Industrial Permanent Ferrite Ring Magnets
The size, shape and style of the ferrite ring can be customized. Interested users are welcome to call and contact us. In today’s society, mobile phones are a product that everyone has. In fact, there are many digital products that have ferrite magnetic rings. It is a commonly used anti-jamming component in electronic circuits. It is very good for high-frequency noise. The inhibition effect is generally made of ferrite material (Mn-Zn). The magnetic ring has different impedance characteristics at different frequencies. Generally, the impedance is small at low frequencies. When the signal frequency increases, the impedance of the magnetic ring increases sharply.

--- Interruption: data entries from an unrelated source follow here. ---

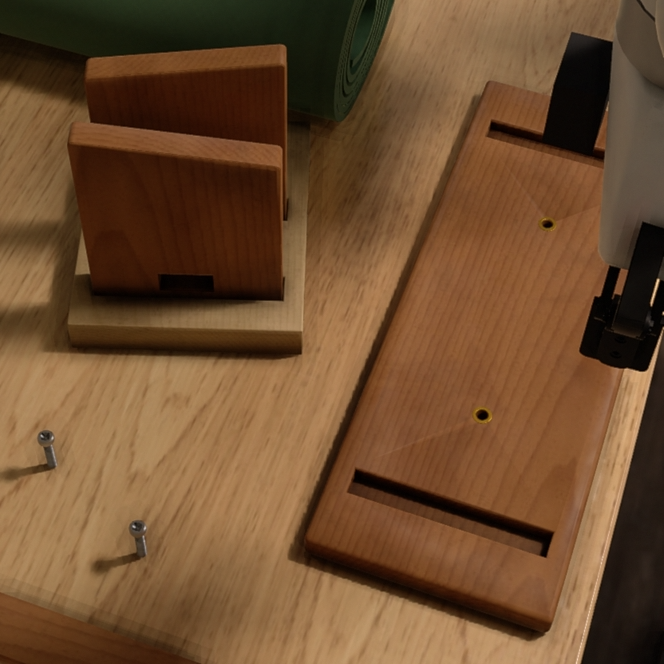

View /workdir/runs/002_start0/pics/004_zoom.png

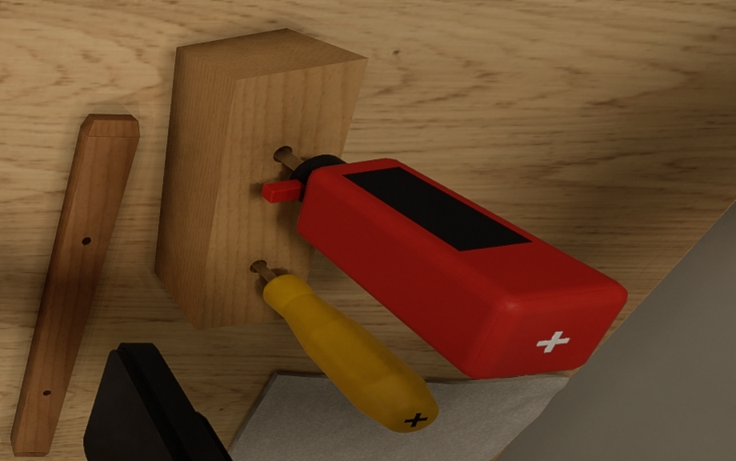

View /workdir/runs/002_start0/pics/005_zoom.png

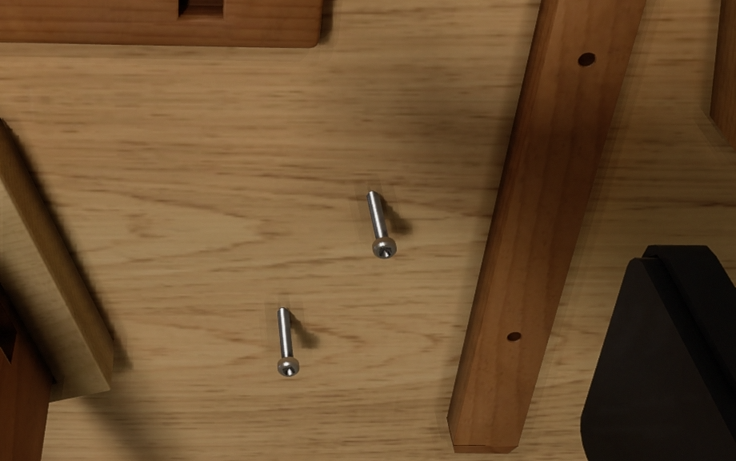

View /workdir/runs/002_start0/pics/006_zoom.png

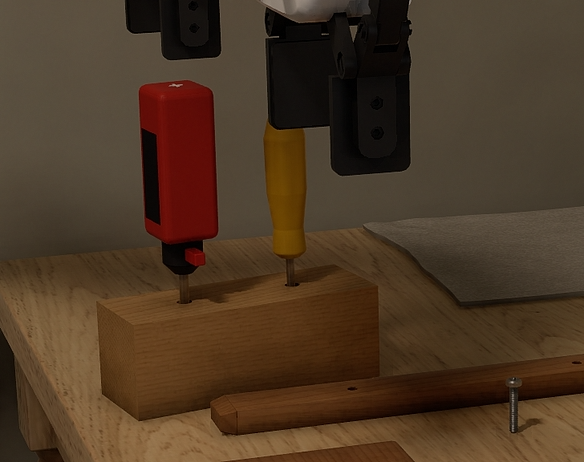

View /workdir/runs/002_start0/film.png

We all know that the higher the signal frequency, the easier it is to radiate out (it is also necessary to buy a high-quality computer case to reduce electromagnetic leakage), and the general signal lines do not have a shielding layer, so these signal lines become good antennas , receive various messy high-frequency signals in the surrounding environment, and these signals are superimposed on the originally transmitted signals, and even change the original transmitted useful information.
High-Quality Ceramic Ferrite Industrial Magnets
Permanent ferrite magnets are also known as ceramic magnets. The first development of ferrite magnets started in the 40’s, but they have been available in the market since the 50’s.
They are obtained from iron oxides and from strontium or barium carbonate: these raw materials are plentiful on Earth, so availability of ferrite is rather high. The raw materials are mixed together, granulated, and thermally treated to get finally to the hexaferrite phase (SrFe12O19 or BaFe12O19). This granulate is then ground to a powder and strong permanent ferrite magnets are produced through a sintering process.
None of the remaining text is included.